Satu hari tidak melihat wajah manis Rivana, terasa satu abad bagi Alfandi Raiser. Ya, tiap malam ia selalu me-impikan sosok gadis jelita itu berada di sampingnya. Sayang, dia tidak memiliki cukup keberanian untuk mengungkap 'kan isi hatinya. Di balik kegengsiannya, ia juga merasa takut jika ditolak. Tahu sendiri hubungan mereka seperti apa. Dan gadis yang memiliki mata indah itu terlihat sangat membencinya.
Pukul 7 pagi, Alfandi bersegera menyeret kaki panjangnya menuju apartemen Rivana. Biasanya gadis itu akan berangkat dengan jalan kaki menuju kampus. Jarak dari tempat ia tinggal tidak terlalu jauh, hanya melewati satu taman kecil di tepi jalan, deretan toko makanan dan Universitas.
Alfandi menyembunyikan dirinya di balik pohon, sambil memerhatikan pintu gedung wohnung . Karena gadis itu ia jadi seorang stalker. Sangat memalukan jika ketahuan oleh penggemarnya maupun keluarga besar Raiser. Tapi ya, mau bagaimana lagi, demi cinta.
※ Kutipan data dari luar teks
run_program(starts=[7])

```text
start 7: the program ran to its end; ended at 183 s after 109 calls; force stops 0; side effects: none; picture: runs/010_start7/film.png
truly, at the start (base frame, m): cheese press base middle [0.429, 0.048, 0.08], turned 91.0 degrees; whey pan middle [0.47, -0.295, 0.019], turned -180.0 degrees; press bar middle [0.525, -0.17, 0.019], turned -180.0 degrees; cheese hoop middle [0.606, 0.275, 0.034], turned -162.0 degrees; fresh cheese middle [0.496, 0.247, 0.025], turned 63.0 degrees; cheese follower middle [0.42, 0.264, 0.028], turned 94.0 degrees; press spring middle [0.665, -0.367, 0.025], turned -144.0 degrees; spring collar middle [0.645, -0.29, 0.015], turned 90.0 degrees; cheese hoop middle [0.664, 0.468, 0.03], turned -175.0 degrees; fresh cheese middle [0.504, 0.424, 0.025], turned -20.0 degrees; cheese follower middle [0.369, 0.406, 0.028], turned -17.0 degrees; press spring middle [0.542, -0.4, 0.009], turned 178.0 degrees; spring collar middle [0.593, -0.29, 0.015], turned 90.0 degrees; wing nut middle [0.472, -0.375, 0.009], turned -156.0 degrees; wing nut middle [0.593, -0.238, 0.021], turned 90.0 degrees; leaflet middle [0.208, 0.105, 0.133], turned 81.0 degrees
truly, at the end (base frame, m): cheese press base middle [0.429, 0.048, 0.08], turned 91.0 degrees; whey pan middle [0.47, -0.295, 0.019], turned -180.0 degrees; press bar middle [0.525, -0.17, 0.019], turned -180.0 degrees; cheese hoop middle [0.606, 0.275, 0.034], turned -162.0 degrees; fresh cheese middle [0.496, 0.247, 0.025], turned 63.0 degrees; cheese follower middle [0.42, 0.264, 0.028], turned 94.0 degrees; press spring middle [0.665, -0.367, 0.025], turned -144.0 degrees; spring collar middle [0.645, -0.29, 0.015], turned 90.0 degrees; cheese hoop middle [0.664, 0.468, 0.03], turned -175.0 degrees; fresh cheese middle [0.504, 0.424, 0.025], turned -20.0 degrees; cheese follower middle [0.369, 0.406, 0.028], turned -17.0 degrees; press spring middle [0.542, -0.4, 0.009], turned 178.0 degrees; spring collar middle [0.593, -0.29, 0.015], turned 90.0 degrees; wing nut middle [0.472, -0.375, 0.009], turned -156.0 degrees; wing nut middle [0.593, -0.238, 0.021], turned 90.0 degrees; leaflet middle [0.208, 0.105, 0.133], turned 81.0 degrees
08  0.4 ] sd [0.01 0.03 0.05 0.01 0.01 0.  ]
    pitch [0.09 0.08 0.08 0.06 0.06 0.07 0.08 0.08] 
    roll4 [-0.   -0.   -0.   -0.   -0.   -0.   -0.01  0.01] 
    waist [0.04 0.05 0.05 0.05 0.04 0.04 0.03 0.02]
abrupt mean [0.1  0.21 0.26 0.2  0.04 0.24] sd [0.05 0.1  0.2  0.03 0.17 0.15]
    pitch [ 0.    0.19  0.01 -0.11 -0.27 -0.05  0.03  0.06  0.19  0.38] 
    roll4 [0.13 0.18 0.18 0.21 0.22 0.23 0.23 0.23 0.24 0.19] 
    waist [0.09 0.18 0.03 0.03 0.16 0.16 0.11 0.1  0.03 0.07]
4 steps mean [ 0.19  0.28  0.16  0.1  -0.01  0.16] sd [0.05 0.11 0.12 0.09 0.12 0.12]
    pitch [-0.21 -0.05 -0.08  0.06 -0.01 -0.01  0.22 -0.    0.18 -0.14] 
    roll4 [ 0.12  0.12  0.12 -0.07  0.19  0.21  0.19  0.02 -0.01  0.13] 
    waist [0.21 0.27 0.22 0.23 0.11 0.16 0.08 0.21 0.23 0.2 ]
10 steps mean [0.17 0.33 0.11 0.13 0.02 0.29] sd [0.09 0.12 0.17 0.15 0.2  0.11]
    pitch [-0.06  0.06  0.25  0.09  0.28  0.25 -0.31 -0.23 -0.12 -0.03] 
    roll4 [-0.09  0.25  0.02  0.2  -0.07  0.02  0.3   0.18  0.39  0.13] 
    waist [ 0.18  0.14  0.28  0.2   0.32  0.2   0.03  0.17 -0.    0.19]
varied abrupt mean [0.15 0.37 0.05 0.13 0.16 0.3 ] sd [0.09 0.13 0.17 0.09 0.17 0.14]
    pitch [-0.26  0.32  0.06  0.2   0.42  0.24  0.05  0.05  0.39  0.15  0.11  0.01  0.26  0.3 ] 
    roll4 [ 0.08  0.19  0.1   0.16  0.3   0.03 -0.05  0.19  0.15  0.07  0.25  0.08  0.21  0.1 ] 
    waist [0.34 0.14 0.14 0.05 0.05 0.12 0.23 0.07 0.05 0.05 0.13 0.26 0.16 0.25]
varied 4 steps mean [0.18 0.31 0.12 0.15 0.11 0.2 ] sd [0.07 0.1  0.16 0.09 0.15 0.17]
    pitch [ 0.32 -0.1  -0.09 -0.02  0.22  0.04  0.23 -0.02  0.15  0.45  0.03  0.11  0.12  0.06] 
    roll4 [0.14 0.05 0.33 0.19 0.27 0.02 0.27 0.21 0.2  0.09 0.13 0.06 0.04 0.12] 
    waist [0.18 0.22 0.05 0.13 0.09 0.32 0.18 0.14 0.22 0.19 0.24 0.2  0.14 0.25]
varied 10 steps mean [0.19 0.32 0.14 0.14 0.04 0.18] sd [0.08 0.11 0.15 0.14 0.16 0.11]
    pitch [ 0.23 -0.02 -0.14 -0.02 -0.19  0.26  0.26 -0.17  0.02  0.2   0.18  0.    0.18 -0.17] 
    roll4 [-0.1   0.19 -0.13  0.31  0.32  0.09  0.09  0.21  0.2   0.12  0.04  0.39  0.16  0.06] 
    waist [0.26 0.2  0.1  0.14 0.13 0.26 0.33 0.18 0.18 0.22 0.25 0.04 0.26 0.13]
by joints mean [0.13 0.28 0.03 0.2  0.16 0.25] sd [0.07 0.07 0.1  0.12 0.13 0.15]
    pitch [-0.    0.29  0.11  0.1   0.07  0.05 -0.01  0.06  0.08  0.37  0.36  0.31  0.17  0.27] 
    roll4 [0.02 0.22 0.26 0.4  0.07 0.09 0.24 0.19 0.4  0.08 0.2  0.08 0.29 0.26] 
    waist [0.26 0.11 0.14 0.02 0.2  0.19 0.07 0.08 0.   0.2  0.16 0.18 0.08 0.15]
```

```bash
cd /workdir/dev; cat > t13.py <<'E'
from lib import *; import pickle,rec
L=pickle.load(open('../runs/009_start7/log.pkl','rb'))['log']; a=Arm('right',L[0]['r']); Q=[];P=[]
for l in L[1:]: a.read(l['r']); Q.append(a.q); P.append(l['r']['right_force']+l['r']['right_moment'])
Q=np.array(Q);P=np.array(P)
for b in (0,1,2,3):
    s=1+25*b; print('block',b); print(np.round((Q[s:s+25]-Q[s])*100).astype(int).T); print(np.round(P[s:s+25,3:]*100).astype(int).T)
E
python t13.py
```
Alfandi menutup kepalanya dengan Hoodi berwarna hijau lumut. Tanpa mengalihkan pandangan pada pintu keluar, nafasnya yang mengepul mengeluarkan asap. Menunjukan, bahwan di luar sana sungguh sangat dingin. Ya, salju cukup tebal di area ia berdiri.
"Lama sekali dia keluar!" gumamnya tidak sabar.
"Apa dia sedang berdandan? Tidak berdandan pun dia masih terlihat manis."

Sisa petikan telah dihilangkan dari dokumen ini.